Telemedicine is the future’s way, but it’s also here right now. If you don’t know what it is yet, we’ll explain that in the following article. We’ll also talk about how investors might view telemedicine when looking over financial models.
What Exactly is Telemedicine?
You have probably heard the term “telemedicine” at this point, but maybe you’re not sure about what that means. Telemedicine means using electronic communication to treat or diagnose patients. As a doctor, you might do that using telephones, computers, and other digital devices.

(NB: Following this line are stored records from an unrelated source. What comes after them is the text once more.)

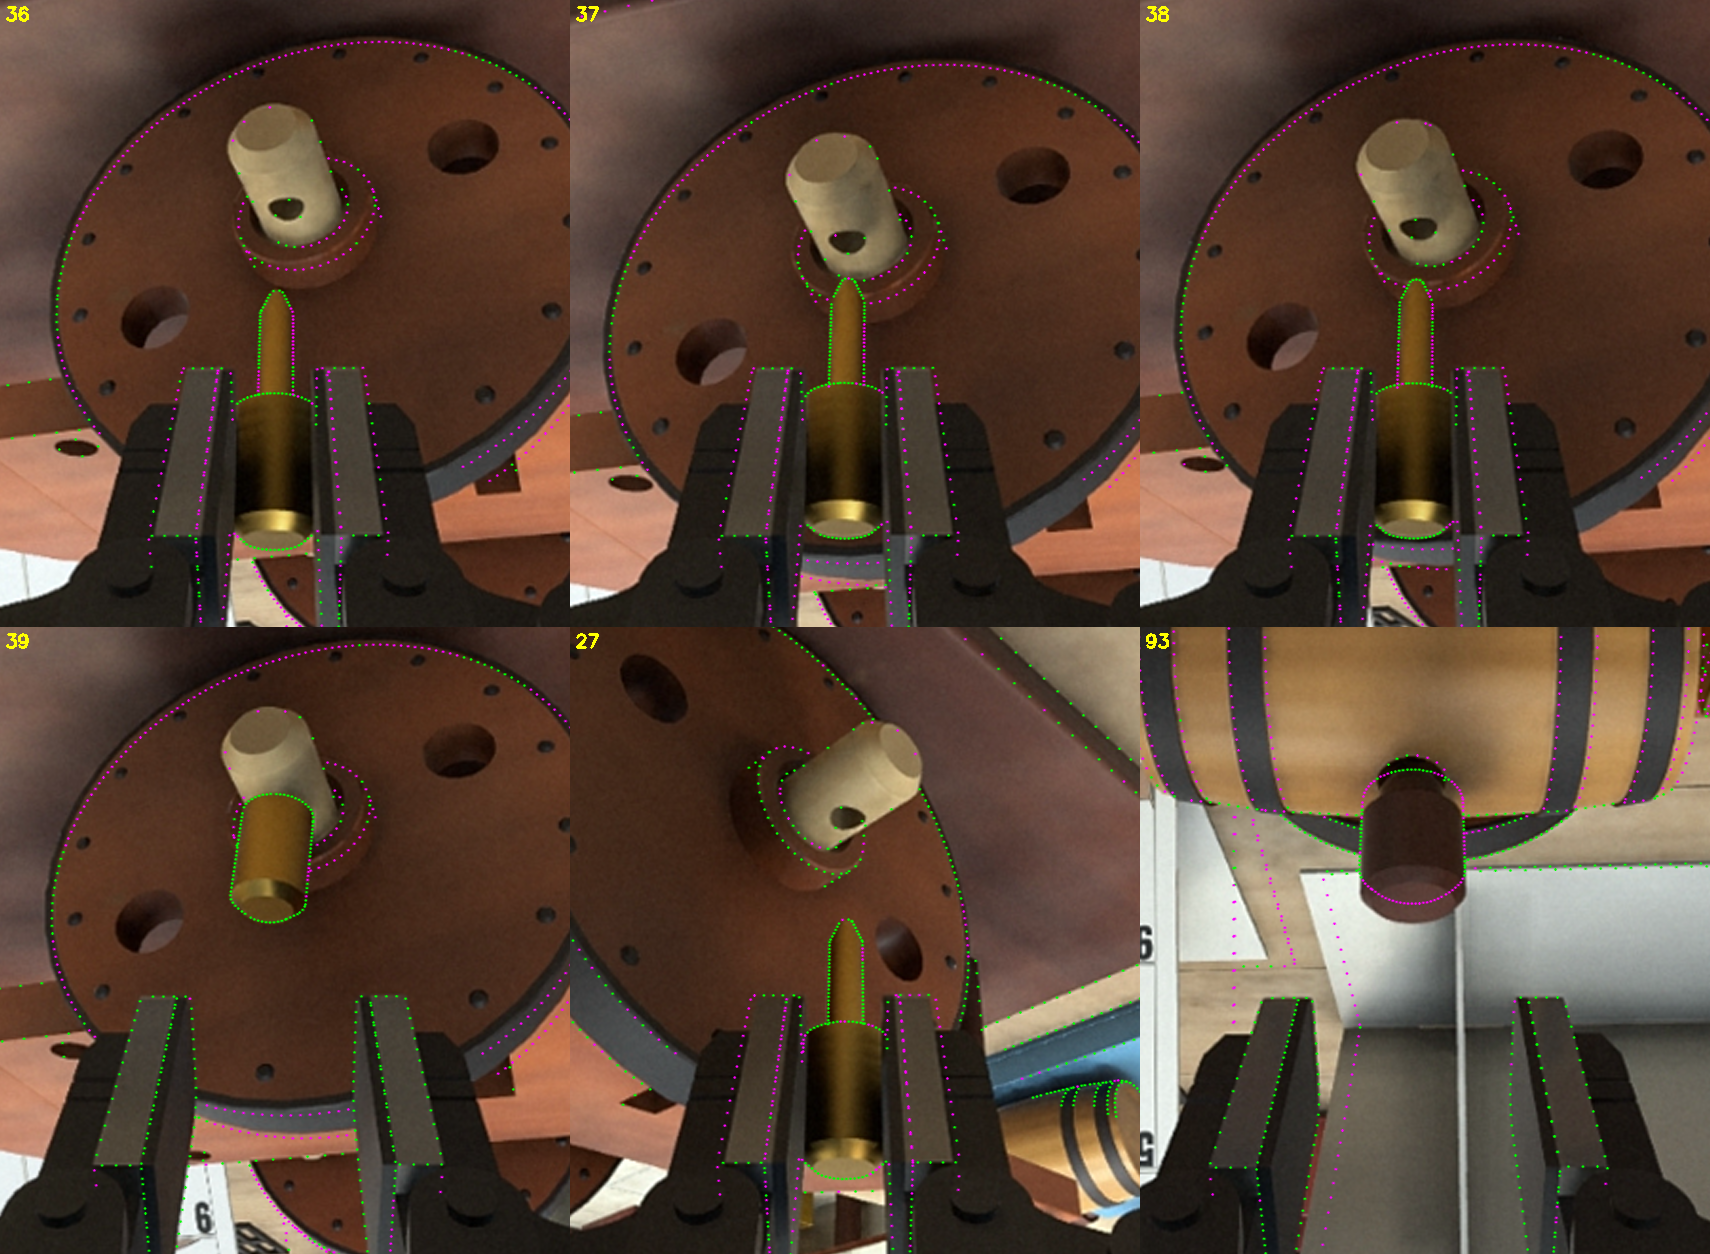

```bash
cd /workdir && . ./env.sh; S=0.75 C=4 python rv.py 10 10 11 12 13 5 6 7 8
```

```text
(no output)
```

Telemedicine matters because the US will be short 120,000 doctors by 2030. If you think about that, you’ll realize how tough that will make patients’ lives.
However, doctors can see many more patients per day with telemedicine. They may not be able to physically examine a patient, but they can talk to them and address their concerns. In some cases, they can make a diagnosis without having to physically see the patient.
How Long Has Telemedicine Existed?
Those who think of telemedicine as a recent phenomenon might feel surprised to know it has been around for about 40 years. In the early days, though, doctors mostly used it to transmit images and other medical data.
At some point, the medical profession began to realize what else it could do. With the advent of smartphones and more individuals owning home computers, doctors and other medical professionals understood that they could communicate with patients electronically as well as with other doctors.
What Does Telemedicine Allow?
In 2022, a patient can see a doctor using telemedicine if they cannot see them in person. They might see a specialist located across the country if the patient can’t get to them. If a person has mobility issues or they don’t have the money to fly or drive across several states, this is an ideal situation for them in many instances.
Telemedicine also allows patients to see doctors without leaving their homes if they have Covid-19 concerns. If a patient has an immunocompromised condition, they can get the help they need without having to leave a secure location where they feel safe.
Patients can also save money this way. A hospital visit can be very expensive, but a telehealth appointment does not have to be.
Doctors can monitor patients remotely when they use telemedicine as well. A doctor can check up on a patient when that individual goes home from the hospital following an operation.
How Does Telemedicine Tie into Healthcare Finance Models?
You might also wonder about how telemedicine ties into healthcare finance models. A healthcare finance model is a model that a medical entity devises so they can determine how much money they need to operate their healthcare network. In others words, it’s a way to budget so that a hospital network, as an example, might come up with a figure they believe they will need to spend to better serve both their doctors and patients.
They might use that budget to build a new clinic or to add to existing facilities. They could use that money to add new MRI machines or other much-needed equipment.
Telehealth Can Both Help Medical Entities and Hurt Them
Telemedicine can help patients, but, ironically, it can sometimes hurt medical facilities. That is because it can save money when fewer patients need to go see doctors and stay at hospitals or visit clinics. That can save a patient from having to pay as much, but it means less revenue for the average medical facility.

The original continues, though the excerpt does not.